Oltre al danno, anche la beffa: la Corte suprema russa ha bocciato la sentenza che ha condannato le Pussy Riot a due anni di carcere.
Secondo i giudici, il tribunale di primo grado che ha pronunciato il giudizio lo scorso agosto, non ha indicato le prove dell’istigazione all’odio, ha negato il differimento della pena malgrado i figli delle condannate siano minorenni e ha ignorato varie attenuanti. Tutto questo alla vigilia dell’amnistia annunciata da Vladimir Putin e a pochi mesi dalla fine dell’espiazione dei due anni di condanna (marzo 2014) di Nadezhda Tolokonnikova e Maria Aliokhina.
La Corte, quindi, ha orginato il riesame della sentenza, ravvisando la possibilità per cancellare o modificare la pena.
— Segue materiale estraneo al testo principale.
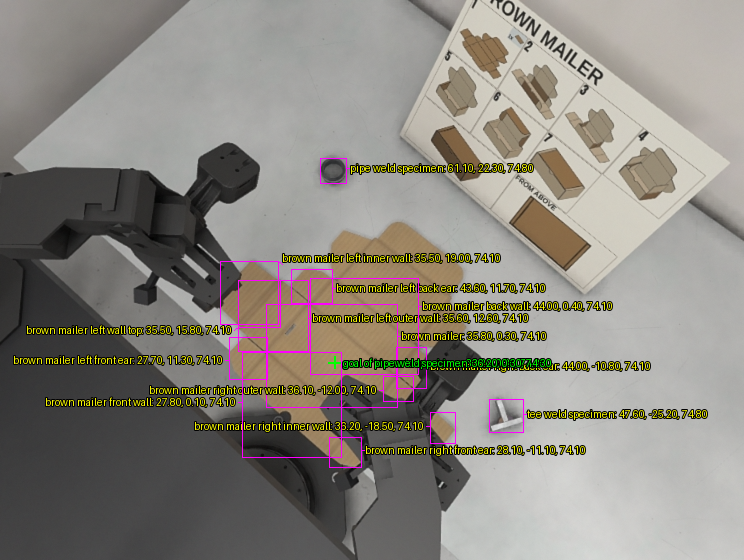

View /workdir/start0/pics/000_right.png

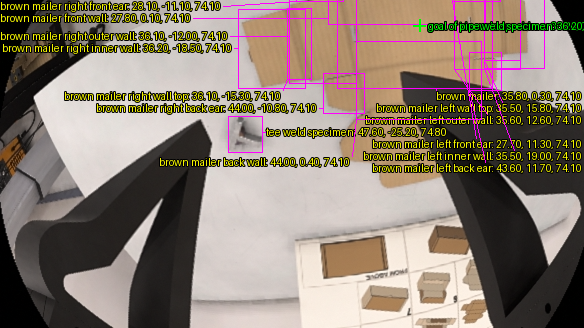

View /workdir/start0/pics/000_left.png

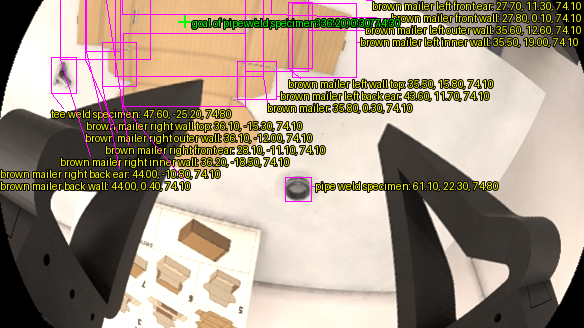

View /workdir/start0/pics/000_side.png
Nadezhda Tolokonnikova e Maria Aliokhina erano state condannate assieme a Yekaterina Samutsevich per teppismo motivato da odio religioso dopo aver cantato una “preghiera punk” nella cattedrale moscovita del Cristo Salvatore, chiedendo alla Vergine Maria di «cacciare via» l’allora premier Vladimir Putin. La Samutsevich, dopo aver chiesto scusa, ha poi ottenuto gli la libertà condizionata. La Tolokonnikova e la Aliokhina sono tutt’ora detenute in due colonie penali fuori Mosca.